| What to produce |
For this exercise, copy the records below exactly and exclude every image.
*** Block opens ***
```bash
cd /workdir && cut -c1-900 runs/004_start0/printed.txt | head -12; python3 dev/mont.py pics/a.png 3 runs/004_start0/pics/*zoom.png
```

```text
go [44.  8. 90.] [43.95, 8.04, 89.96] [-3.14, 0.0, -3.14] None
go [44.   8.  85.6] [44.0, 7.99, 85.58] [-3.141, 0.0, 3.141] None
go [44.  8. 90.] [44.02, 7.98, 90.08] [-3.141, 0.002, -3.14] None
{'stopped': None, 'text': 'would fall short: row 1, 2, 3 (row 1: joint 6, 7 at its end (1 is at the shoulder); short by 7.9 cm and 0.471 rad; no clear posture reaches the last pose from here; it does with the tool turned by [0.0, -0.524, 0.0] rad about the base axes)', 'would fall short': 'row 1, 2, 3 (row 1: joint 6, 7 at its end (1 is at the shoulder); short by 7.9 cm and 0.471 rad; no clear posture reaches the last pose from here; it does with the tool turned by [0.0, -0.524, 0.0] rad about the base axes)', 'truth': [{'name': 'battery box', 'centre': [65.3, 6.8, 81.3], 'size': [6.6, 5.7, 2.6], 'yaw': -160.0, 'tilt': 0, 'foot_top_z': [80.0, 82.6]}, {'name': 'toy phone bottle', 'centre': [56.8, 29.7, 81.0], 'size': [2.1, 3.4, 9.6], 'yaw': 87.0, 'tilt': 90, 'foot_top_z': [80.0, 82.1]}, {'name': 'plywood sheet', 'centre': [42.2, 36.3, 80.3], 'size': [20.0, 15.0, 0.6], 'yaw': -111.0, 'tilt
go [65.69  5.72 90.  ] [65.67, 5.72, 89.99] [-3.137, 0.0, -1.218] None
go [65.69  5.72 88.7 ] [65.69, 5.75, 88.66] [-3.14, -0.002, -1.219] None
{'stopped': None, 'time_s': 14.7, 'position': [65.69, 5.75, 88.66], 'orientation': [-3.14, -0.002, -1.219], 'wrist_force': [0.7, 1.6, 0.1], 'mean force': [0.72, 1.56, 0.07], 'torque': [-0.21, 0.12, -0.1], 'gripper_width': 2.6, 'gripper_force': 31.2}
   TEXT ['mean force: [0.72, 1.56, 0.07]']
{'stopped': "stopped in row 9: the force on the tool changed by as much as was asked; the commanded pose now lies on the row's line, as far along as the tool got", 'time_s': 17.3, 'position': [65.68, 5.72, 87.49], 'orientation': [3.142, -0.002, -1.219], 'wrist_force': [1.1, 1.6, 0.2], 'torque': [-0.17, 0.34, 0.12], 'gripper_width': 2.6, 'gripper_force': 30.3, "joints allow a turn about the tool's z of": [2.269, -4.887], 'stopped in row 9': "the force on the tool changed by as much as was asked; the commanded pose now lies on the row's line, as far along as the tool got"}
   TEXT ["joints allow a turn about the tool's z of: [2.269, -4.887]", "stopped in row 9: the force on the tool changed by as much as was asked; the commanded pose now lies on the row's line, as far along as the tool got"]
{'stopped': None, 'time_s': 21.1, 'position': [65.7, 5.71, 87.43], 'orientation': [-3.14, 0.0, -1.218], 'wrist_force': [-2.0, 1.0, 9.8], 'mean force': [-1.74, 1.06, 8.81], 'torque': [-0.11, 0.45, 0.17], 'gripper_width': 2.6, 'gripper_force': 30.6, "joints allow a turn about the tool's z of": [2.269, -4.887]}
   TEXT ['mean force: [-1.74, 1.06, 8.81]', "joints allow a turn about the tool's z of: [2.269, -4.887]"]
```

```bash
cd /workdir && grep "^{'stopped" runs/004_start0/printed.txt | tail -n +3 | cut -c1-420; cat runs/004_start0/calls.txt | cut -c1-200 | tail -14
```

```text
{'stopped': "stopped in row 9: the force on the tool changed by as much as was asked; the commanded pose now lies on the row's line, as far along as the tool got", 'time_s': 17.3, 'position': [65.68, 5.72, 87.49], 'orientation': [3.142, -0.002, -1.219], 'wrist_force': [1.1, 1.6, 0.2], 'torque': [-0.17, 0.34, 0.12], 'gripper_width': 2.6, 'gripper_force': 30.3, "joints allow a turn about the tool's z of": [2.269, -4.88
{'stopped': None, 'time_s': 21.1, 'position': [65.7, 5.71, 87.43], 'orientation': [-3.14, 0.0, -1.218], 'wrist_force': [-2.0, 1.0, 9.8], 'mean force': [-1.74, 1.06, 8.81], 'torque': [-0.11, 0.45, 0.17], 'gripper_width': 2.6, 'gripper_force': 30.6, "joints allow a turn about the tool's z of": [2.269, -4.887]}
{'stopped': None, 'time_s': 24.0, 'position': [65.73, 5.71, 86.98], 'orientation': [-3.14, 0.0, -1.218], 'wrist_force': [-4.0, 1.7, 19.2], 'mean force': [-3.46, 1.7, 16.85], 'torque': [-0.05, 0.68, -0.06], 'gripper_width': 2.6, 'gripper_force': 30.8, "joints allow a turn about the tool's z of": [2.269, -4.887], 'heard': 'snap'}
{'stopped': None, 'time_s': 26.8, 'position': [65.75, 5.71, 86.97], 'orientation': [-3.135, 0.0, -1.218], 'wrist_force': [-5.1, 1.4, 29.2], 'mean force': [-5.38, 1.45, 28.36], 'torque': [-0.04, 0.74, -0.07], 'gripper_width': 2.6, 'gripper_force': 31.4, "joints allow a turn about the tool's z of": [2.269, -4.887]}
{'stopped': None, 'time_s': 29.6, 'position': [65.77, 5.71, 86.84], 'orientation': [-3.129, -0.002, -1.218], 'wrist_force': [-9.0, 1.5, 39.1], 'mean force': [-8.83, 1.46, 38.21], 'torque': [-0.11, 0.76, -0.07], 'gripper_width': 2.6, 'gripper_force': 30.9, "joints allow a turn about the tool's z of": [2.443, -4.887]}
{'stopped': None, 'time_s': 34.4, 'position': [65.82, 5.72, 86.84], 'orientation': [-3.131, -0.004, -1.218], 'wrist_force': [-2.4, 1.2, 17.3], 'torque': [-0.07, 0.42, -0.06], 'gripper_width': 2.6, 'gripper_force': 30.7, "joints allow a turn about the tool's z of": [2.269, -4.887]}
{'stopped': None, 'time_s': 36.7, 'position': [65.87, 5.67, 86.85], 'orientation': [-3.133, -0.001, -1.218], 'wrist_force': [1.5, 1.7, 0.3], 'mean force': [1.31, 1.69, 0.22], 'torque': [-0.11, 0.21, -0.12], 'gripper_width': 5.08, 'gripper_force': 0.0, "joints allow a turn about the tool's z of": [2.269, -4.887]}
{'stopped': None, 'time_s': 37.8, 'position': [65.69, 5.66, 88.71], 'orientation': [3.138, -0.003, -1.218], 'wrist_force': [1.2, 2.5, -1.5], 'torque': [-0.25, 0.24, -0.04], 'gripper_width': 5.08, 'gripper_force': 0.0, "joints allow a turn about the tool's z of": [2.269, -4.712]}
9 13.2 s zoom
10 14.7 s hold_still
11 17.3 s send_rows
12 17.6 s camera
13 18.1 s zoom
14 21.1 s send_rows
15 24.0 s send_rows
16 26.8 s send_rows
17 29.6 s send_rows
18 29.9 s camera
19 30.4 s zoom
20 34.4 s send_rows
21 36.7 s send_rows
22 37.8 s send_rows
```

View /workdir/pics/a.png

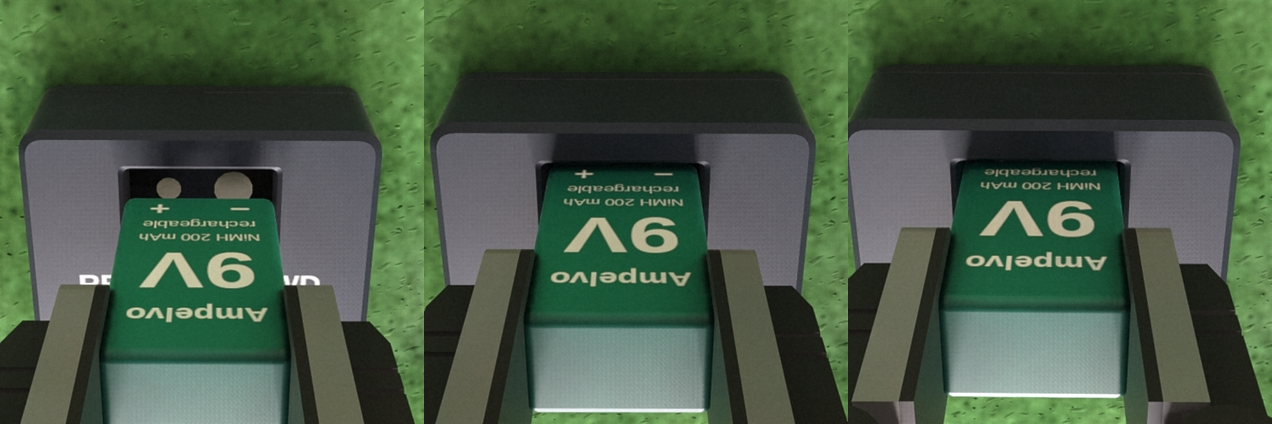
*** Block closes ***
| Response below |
```bash
cd /workdir && cut -c1-900 runs/004_start0/printed.txt | head -12; python3 dev/mont.py pics/a.png 3 runs/004_start0/pics/*zoom.png
```

```text
go [44.  8. 90.] [43.95, 8.04, 89.96] [-3.14, 0.0, -3.14] None
go [44.   8.  85.6] [44.0, 7.99, 85.58] [-3.141, 0.0, 3.141] None
go [44.  8. 90.] [44.02, 7.98, 90.08] [-3.141, 0.002, -3.14] None
{'stopped': None, 'text': 'would fall short: row 1, 2, 3 (row 1: joint 6, 7 at its end (1 is at the shoulder); short by 7.9 cm and 0.471 rad; no clear posture reaches the last pose from here; it does with the tool turned by [0.0, -0.524, 0.0] rad about the base axes)', 'would fall short': 'row 1, 2, 3 (row 1: joint 6, 7 at its end (1 is at the shoulder); short by 7.9 cm and 0.471 rad; no clear posture reaches the last pose from here; it does with the tool turned by [0.0, -0.524, 0.0] rad about the base axes)', 'truth': [{'name': 'battery box', 'centre': [65.3, 6.8, 81.3], 'size': [6.6, 5.7, 2.6], 'yaw': -160.0, 'tilt': 0, 'foot_top_z': [80.0, 82.6]}, {'name': 'toy phone bottle', 'centre': [56.8, 29.7, 81.0], 'size': [2.1, 3.4, 9.6], 'yaw': 87.0, 'tilt': 90, 'foot_top_z': [80.0, 82.1]}, {'name': 'plywood sheet', 'centre': [42.2, 36.3, 80.3], 'size': [20.0, 15.0, 0.6], 'yaw': -111.0, 'tilt
go [65.69  5.72 90.  ] [65.67, 5.72, 89.99] [-3.137, 0.0, -1.218] None
go [65.69  5.72 88.7 ] [65.69, 5.75, 88.66] [-3.14, -0.002, -1.219] None
{'stopped': None, 'time_s': 14.7, 'position': [65.69, 5.75, 88.66], 'orientation': [-3.14, -0.002, -1.219], 'wrist_force': [0.7, 1.6, 0.1], 'mean force': [0.72, 1.56, 0.07], 'torque': [-0.21, 0.12, -0.1], 'gripper_width': 2.6, 'gripper_force': 31.2}
   TEXT ['mean force: [0.72, 1.56, 0.07]']
{'stopped': "stopped in row 9: the force on the tool changed by as much as was asked; the commanded pose now lies on the row's line, as far along as the tool got", 'time_s': 17.3, 'position': [65.68, 5.72, 87.49], 'orientation': [3.142, -0.002, -1.219], 'wrist_force': [1.1, 1.6, 0.2], 'torque': [-0.17, 0.34, 0.12], 'gripper_width': 2.6, 'gripper_force': 30.3, "joints allow a turn about the tool's z of": [2.269, -4.887], 'stopped in row 9': "the force on the tool changed by as much as was asked; the commanded pose now lies on the row's line, as far along as the tool got"}
   TEXT ["joints allow a turn about the tool's z of: [2.269, -4.887]", "stopped in row 9: the force on the tool changed by as much as was asked; the commanded pose now lies on the row's line, as far along as the tool got"]
{'stopped': None, 'time_s': 21.1, 'position': [65.7, 5.71, 87.43], 'orientation': [-3.14, 0.0, -1.218], 'wrist_force': [-2.0, 1.0, 9.8], 'mean force': [-1.74, 1.06, 8.81], 'torque': [-0.11, 0.45, 0.17], 'gripper_width': 2.6, 'gripper_force': 30.6, "joints allow a turn about the tool's z of": [2.269, -4.887]}
   TEXT ['mean force: [-1.74, 1.06, 8.81]', "joints allow a turn about the tool's z of: [2.269, -4.887]"]
```

```bash
cd /workdir && grep "^{'stopped" runs/004_start0/printed.txt | tail -n +3 | cut -c1-420; cat runs/004_start0/calls.txt | cut -c1-200 | tail -14
```

```text
{'stopped': "stopped in row 9: the force on the tool changed by as much as was asked; the commanded pose now lies on the row's line, as far along as the tool got", 'time_s': 17.3, 'position': [65.68, 5.72, 87.49], 'orientation': [3.142, -0.002, -1.219], 'wrist_force': [1.1, 1.6, 0.2], 'torque': [-0.17, 0.34, 0.12], 'gripper_width': 2.6, 'gripper_force': 30.3, "joints allow a turn about the tool's z of": [2.269, -4.88
{'stopped': None, 'time_s': 21.1, 'position': [65.7, 5.71, 87.43], 'orientation': [-3.14, 0.0, -1.218], 'wrist_force': [-2.0, 1.0, 9.8], 'mean force': [-1.74, 1.06, 8.81], 'torque': [-0.11, 0.45, 0.17], 'gripper_width': 2.6, 'gripper_force': 30.6, "joints allow a turn about the tool's z of": [2.269, -4.887]}
{'stopped': None, 'time_s': 24.0, 'position': [65.73, 5.71, 86.98], 'orientation': [-3.14, 0.0, -1.218], 'wrist_force': [-4.0, 1.7, 19.2], 'mean force': [-3.46, 1.7, 16.85], 'torque': [-0.05, 0.68, -0.06], 'gripper_width': 2.6, 'gripper_force': 30.8, "joints allow a turn about the tool's z of": [2.269, -4.887], 'heard': 'snap'}
{'stopped': None, 'time_s': 26.8, 'position': [65.75, 5.71, 86.97], 'orientation': [-3.135, 0.0, -1.218], 'wrist_force': [-5.1, 1.4, 29.2], 'mean force': [-5.38, 1.45, 28.36], 'torque': [-0.04, 0.74, -0.07], 'gripper_width': 2.6, 'gripper_force': 31.4, "joints allow a turn about the tool's z of": [2.269, -4.887]}
{'stopped': None, 'time_s': 29.6, 'position': [65.77, 5.71, 86.84], 'orientation': [-3.129, -0.002, -1.218], 'wrist_force': [-9.0, 1.5, 39.1], 'mean force': [-8.83, 1.46, 38.21], 'torque': [-0.11, 0.76, -0.07], 'gripper_width': 2.6, 'gripper_force': 30.9, "joints allow a turn about the tool's z of": [2.443, -4.887]}
{'stopped': None, 'time_s': 34.4, 'position': [65.82, 5.72, 86.84], 'orientation': [-3.131, -0.004, -1.218], 'wrist_force': [-2.4, 1.2, 17.3], 'torque': [-0.07, 0.42, -0.06], 'gripper_width': 2.6, 'gripper_force': 30.7, "joints allow a turn about the tool's z of": [2.269, -4.887]}
{'stopped': None, 'time_s': 36.7, 'position': [65.87, 5.67, 86.85], 'orientation': [-3.133, -0.001, -1.218], 'wrist_force': [1.5, 1.7, 0.3], 'mean force': [1.31, 1.69, 0.22], 'torque': [-0.11, 0.21, -0.12], 'gripper_width': 5.08, 'gripper_force': 0.0, "joints allow a turn about the tool's z of": [2.269, -4.887]}
{'stopped': None, 'time_s': 37.8, 'position': [65.69, 5.66, 88.71], 'orientation': [3.138, -0.003, -1.218], 'wrist_force': [1.2, 2.5, -1.5], 'torque': [-0.25, 0.24, -0.04], 'gripper_width': 5.08, 'gripper_force': 0.0, "joints allow a turn about the tool's z of": [2.269, -4.712]}
9 13.2 s zoom
10 14.7 s hold_still
11 17.3 s send_rows
12 17.6 s camera
13 18.1 s zoom
14 21.1 s send_rows
15 24.0 s send_rows
16 26.8 s send_rows
17 29.6 s send_rows
18 29.9 s camera
19 30.4 s zoom
20 34.4 s send_rows
21 36.7 s send_rows
22 37.8 s send_rows
```

View /workdir/pics/a.png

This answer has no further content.